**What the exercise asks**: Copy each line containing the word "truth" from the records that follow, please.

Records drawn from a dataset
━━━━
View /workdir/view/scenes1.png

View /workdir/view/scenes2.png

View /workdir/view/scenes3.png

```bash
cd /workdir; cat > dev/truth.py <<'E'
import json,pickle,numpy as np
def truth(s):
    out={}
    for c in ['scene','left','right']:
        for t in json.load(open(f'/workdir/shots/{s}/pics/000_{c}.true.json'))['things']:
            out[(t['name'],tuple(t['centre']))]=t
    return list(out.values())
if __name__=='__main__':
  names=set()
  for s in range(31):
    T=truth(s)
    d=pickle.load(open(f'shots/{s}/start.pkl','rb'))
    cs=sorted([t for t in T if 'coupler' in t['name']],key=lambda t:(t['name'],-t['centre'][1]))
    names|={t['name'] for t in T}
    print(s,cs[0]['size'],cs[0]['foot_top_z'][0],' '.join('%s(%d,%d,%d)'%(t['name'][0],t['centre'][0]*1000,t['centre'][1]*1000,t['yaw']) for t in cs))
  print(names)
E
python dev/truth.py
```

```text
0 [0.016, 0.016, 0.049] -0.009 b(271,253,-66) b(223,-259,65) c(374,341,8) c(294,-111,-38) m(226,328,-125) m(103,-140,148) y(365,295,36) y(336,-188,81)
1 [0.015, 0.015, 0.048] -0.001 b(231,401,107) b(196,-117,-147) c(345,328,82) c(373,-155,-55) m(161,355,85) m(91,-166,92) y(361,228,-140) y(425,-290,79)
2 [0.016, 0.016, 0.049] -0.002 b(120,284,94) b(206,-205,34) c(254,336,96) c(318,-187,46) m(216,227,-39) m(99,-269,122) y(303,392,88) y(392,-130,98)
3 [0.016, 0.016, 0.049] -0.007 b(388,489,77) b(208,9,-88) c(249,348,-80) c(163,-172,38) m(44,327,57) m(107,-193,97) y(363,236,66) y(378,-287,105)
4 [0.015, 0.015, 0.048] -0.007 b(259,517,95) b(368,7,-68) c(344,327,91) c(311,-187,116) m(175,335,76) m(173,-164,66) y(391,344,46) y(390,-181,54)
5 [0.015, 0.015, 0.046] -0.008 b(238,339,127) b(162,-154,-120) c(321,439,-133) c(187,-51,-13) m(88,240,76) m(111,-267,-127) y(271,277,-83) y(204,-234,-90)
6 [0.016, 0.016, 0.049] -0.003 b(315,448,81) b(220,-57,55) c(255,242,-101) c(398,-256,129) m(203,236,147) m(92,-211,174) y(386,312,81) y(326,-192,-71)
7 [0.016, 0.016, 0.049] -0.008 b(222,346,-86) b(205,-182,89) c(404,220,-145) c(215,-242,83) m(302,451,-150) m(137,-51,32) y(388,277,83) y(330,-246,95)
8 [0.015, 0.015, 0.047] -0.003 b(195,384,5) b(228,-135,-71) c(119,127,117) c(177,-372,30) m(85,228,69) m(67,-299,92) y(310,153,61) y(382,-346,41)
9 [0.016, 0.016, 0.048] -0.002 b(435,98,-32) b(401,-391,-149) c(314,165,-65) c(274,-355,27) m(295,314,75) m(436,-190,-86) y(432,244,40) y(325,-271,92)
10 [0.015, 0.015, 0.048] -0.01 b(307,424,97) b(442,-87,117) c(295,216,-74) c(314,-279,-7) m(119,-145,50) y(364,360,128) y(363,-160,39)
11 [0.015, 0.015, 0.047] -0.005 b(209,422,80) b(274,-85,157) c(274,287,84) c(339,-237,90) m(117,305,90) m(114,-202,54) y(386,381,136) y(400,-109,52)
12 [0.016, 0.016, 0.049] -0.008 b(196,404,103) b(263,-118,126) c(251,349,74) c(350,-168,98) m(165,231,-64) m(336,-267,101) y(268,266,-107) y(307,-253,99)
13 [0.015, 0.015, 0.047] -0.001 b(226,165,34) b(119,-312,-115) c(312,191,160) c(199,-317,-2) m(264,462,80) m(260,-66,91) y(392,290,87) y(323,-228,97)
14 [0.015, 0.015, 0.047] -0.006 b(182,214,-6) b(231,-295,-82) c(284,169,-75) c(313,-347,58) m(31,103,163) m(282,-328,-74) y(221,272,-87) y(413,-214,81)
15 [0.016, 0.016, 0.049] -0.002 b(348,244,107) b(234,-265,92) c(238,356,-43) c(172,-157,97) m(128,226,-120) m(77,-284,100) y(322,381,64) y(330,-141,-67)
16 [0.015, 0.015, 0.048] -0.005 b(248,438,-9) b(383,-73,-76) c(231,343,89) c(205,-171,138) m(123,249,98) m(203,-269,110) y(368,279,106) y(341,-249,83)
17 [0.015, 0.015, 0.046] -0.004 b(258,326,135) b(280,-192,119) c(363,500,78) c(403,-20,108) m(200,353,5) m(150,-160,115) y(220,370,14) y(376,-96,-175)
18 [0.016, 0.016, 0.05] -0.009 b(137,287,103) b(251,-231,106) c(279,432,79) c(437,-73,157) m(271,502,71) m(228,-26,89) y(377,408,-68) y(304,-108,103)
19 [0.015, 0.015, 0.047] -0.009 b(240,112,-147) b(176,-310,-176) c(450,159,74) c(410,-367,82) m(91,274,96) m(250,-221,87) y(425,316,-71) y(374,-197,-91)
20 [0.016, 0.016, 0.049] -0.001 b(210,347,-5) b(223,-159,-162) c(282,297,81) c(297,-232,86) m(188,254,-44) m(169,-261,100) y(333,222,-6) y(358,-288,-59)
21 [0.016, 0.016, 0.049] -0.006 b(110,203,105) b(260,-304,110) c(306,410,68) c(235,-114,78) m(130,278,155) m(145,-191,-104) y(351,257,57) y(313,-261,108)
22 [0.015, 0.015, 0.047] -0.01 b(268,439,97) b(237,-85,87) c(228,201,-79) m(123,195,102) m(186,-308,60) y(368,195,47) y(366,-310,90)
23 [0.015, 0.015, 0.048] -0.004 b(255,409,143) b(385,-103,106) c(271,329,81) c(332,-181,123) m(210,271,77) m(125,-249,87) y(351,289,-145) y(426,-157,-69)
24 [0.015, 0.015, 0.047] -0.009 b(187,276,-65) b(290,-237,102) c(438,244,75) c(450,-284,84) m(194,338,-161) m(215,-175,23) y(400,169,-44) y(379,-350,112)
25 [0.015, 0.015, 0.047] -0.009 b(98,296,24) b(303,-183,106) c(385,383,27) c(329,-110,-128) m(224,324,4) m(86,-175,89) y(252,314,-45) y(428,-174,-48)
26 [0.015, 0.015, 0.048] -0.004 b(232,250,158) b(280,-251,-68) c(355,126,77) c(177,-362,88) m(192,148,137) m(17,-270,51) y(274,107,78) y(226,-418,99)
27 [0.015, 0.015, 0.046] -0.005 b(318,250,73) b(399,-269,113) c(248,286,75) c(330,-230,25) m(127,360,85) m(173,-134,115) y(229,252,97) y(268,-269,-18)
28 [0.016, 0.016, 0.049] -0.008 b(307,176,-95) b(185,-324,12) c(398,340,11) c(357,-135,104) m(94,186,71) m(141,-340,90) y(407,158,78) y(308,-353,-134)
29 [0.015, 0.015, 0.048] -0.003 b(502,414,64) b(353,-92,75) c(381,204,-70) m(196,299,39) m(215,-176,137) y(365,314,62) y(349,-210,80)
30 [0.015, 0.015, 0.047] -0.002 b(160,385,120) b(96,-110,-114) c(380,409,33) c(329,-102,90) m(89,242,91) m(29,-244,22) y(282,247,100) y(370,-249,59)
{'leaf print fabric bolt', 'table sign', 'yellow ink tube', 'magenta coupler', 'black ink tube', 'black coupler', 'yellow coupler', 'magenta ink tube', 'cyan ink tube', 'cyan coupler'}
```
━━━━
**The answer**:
cd /workdir; cat > dev/truth.py <<'E'
def truth(s):
    T=truth(s)
python dev/truth.py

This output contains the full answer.